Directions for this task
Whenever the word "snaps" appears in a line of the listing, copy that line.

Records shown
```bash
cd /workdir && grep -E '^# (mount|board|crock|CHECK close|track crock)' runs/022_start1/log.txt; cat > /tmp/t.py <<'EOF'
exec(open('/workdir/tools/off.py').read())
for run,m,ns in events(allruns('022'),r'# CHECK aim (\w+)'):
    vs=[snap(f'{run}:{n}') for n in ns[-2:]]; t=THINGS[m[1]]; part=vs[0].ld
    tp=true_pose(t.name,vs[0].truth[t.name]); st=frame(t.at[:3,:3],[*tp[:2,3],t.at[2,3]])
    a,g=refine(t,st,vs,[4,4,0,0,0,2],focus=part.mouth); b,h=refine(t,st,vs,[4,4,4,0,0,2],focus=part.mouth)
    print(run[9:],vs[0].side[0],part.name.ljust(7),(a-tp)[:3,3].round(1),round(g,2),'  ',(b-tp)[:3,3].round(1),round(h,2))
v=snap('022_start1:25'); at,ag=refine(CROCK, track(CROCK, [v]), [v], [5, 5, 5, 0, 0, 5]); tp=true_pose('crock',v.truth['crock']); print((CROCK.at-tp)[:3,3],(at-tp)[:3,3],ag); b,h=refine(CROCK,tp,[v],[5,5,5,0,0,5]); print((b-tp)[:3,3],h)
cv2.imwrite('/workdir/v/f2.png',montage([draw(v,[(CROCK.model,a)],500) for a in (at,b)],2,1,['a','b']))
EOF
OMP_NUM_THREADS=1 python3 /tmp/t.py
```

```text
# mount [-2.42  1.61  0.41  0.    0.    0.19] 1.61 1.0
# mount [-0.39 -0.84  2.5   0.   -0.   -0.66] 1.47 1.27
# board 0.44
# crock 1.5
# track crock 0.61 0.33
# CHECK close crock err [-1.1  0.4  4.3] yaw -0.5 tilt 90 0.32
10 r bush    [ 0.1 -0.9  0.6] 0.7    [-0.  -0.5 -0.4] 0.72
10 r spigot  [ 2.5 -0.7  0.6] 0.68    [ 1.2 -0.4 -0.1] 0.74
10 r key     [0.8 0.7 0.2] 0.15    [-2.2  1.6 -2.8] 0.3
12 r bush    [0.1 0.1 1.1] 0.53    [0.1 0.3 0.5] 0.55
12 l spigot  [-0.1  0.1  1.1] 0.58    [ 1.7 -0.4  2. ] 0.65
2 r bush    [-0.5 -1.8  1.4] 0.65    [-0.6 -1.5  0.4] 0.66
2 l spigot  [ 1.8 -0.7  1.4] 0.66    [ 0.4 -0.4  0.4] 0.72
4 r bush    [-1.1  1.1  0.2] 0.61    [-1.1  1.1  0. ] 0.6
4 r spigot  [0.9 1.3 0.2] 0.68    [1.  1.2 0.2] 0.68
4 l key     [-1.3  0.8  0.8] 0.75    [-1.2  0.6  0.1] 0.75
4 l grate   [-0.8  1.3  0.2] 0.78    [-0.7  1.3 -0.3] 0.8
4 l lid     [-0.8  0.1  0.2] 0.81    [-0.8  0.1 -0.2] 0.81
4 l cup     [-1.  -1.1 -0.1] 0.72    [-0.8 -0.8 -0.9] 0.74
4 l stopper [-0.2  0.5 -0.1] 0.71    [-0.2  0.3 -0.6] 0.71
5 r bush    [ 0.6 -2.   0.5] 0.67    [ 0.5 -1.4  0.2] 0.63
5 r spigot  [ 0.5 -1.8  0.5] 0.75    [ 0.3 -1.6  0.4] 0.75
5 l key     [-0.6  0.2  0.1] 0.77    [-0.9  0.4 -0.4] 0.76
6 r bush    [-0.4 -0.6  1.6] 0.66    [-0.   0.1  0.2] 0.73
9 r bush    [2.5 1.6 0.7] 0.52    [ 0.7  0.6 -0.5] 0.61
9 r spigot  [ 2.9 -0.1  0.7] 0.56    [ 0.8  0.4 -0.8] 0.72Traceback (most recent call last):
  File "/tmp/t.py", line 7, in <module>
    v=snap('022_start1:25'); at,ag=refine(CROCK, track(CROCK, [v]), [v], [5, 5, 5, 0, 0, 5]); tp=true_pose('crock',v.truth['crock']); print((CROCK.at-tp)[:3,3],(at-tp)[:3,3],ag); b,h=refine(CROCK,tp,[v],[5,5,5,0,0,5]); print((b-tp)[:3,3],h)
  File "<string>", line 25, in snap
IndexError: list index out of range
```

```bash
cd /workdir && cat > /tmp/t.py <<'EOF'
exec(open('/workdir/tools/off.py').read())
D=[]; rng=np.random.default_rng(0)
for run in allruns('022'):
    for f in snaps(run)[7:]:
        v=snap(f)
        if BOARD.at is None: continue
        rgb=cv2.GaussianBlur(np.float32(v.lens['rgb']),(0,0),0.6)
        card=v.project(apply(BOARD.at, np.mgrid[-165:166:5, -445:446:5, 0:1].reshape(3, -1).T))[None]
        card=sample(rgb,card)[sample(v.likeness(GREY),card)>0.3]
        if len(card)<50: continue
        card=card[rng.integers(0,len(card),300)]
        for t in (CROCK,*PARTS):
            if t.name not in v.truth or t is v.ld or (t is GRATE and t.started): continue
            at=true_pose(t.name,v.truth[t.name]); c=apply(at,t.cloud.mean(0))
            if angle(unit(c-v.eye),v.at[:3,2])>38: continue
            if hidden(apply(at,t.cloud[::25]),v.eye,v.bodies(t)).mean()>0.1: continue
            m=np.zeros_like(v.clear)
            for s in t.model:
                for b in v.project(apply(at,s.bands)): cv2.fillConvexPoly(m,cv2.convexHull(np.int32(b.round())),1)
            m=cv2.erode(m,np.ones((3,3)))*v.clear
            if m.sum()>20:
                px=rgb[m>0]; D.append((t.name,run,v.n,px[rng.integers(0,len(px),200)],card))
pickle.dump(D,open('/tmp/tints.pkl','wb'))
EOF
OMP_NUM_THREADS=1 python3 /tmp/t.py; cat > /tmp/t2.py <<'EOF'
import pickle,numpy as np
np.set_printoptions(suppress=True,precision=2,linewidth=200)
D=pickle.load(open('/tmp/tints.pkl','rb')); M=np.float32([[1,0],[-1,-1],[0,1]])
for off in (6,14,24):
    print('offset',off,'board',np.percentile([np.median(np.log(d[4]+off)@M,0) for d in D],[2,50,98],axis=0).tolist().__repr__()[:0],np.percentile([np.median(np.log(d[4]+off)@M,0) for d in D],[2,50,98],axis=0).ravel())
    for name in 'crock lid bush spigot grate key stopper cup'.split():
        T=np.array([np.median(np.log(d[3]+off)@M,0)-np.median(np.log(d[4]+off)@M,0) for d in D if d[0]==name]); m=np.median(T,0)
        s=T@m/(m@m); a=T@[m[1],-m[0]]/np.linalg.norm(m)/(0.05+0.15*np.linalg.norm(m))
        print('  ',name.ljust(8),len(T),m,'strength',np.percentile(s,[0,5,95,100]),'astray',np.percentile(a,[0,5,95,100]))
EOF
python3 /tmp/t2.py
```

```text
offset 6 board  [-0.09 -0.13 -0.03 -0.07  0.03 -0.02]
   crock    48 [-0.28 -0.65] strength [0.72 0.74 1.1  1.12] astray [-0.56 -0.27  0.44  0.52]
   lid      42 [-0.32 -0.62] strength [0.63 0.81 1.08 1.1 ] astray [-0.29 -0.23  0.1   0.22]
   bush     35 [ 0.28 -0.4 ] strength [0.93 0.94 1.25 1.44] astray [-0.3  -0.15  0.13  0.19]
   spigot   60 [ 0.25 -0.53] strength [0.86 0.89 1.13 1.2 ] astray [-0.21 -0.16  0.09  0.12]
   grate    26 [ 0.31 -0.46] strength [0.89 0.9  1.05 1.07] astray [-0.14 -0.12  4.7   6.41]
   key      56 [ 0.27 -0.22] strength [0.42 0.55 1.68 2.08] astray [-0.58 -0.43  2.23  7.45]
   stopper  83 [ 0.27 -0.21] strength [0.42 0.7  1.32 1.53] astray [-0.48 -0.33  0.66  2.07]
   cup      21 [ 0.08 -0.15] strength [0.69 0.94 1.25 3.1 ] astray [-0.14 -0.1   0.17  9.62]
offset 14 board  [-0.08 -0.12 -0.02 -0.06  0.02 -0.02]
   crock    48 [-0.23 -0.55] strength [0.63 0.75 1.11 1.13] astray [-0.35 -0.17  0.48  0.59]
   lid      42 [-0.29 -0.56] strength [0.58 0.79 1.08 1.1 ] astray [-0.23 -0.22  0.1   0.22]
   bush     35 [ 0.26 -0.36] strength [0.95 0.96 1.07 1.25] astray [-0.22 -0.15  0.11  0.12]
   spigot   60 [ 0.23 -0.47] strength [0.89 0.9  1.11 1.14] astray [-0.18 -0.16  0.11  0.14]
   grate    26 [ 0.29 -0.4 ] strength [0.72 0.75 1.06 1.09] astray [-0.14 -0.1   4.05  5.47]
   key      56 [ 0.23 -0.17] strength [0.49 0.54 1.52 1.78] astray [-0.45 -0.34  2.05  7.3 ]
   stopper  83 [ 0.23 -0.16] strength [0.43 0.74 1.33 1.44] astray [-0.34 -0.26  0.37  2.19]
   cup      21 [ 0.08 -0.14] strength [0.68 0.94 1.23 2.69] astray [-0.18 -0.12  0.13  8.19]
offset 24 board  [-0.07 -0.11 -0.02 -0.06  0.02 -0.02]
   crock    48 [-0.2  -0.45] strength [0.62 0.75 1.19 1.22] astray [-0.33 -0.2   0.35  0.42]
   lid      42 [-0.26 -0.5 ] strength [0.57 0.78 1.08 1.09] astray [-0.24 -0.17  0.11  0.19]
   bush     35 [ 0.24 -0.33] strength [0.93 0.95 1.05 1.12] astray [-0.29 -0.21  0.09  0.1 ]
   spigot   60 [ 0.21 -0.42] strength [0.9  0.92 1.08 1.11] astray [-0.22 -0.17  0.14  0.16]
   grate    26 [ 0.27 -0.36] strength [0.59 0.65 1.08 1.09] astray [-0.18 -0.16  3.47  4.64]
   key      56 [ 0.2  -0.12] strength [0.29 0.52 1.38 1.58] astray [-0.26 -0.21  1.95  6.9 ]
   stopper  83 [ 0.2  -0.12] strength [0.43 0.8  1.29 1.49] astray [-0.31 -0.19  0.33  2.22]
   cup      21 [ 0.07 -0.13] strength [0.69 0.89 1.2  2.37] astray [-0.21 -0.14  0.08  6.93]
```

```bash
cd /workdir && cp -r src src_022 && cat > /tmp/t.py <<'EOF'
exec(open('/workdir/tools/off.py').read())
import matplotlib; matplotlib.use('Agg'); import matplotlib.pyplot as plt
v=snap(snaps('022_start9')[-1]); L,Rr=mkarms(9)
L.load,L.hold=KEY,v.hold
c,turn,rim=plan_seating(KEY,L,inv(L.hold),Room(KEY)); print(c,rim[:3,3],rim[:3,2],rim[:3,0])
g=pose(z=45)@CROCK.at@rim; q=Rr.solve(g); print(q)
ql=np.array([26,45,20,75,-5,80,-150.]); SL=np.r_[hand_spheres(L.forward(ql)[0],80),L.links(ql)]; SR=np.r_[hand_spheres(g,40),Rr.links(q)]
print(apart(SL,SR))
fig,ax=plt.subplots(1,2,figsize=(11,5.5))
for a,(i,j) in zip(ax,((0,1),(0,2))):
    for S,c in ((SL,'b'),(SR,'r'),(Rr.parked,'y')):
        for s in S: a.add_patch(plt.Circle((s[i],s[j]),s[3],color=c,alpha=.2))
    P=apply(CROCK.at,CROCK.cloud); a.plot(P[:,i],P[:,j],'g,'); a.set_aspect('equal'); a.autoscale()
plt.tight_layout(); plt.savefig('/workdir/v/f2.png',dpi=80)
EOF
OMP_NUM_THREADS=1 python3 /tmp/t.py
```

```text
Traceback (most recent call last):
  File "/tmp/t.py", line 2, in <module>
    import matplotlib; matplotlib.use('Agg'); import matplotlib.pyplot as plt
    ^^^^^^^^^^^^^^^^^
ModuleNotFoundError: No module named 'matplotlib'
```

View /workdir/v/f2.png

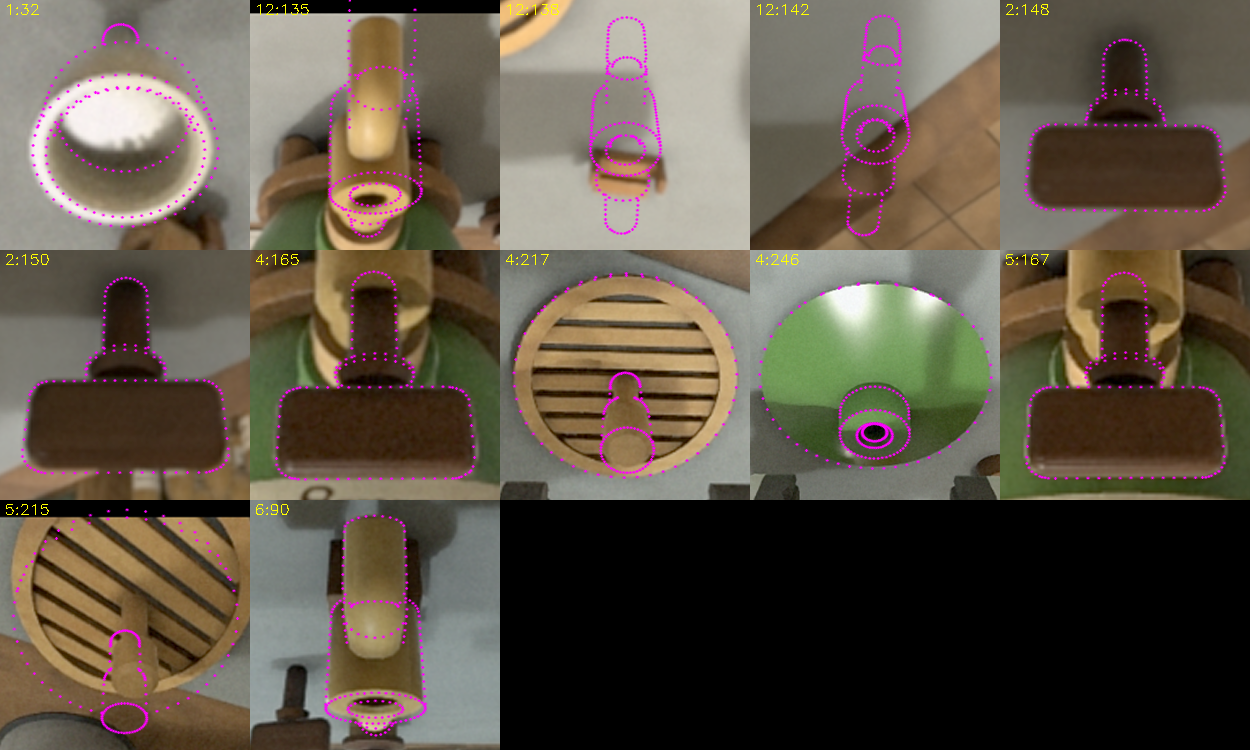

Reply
    for f in snaps(run)[7:]:
v=snap(snaps('022_start9')[-1]); L,Rr=mkarms(9)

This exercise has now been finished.